A 48-year-old male presented with slowly increasing scalp swelling present for 2 to 2½ months with headache. No neurological deficit was detected in the clinical examination. There was no other positive finding.
Computed tomography scan of the head showed two hypodense skull lesions with punched out bone over the vertex and right frontal region with no intracranial extension. One swelling was excised and sent along with necrosed bone tissue. Gross was unremarkable.
Microscopically, sections showed a nodule composed of histiocytes and fibroblasts along with some lymphocytes. Histiocytes containing yeast forms of fungus with occasional budding and artefactual capsule resembling histoplasma capsulatum were seen (Figure 1). Granulomatous inflammation with a large focus of necrosis was seen

AFB: Negative A final opinion of granulomatous inflammation of the scalp with fungal organisms resembling histoplasma was made.
Patient was treated with tab Fluconazole for one-month following, which the other swelling subsided.
Skull X-ray anteroposterior view showed healing.

Figure 1: Histiocytes containing yeast forms of fungus with occasional budding and artefactual capsule resembling histoplasma capsulatum

Discussion

This infection is acquired by inhalation of dust particles from soil contaminated with bird or bat droppings that contain small spores (microconidia), the infectious form of fungus.[3]
These organisms evoke a necrotizing granulomatous tissue response that may prompt consideration of tuberculous infection.[4] Histologic differentiation from tuberculosis, sarcoidosis and coccidiomycosis requires identification of the 2-5 μm, thin-walled yeast forms (stained with methenamine silver) that may persist in tissue for years.[3]

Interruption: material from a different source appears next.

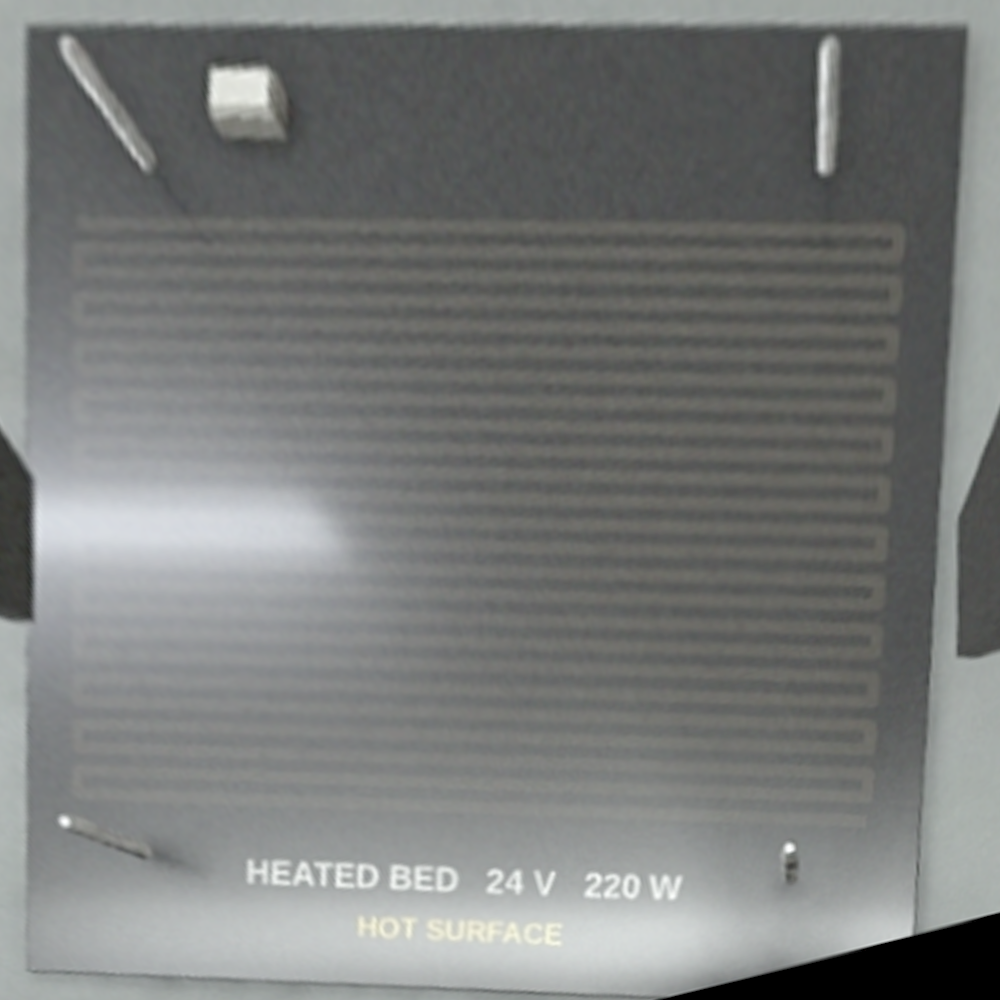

Spores can be recognized in sections stained with H and E as round oval bodies surrounded by a clear space.[5] Primary cutaneous inoculation histoplasmosis is benign and self-limited in duration. It generally occurs as a laboratory infection. Cutaneous lesions occur in 6% of cases with disseminated histoplasmosis. They consist of either papules or nodules that undergo ulceration, large plaque-like lesions or primary ulcer. In this case, patient has presented as a primary lesion over the scalp, which is the rare site for the histoplasmosis.[5] Very few cases of histoplasmosis of the scalp causing bony erosions have been reported.

References

  1. Bennett JE. Histoplasmosis. In: Kasper DL, Braunwald E, Fauci AS, Hauser SL, Longo DL, Jameson JL, editor. Principles of Internal Medicine. USA: Medical Publishing Division; 2005.
  2. Babu NS, Malhotra P, Radotra BD, Verma S, Banerjee AK. Histoplasmosis masquerading as tuberculosis: A case report. Indian J Pathol Microbiol 2003;46:67-8.
  3. Husain AN, Kumar V. The lung. Robins and Cotran: Pathologic Basis of Disease Philadelphia: Saunders Elsevier; 2004.
  4. Rosenblum M, Bilbao JM, Ang LC. Neuromuscular system. In: Ackerman RJ, editor. Surgical Pathology. Missouri: Mosby; 2004.
  5. Hingshaw M, Longley BJ. Fungaldiseases. In: Elder DE, Elenitsas R, Johnson BL, Murphy GF, editors. Histopathology of Skin. Philadelphia: WB Saunders; 2005.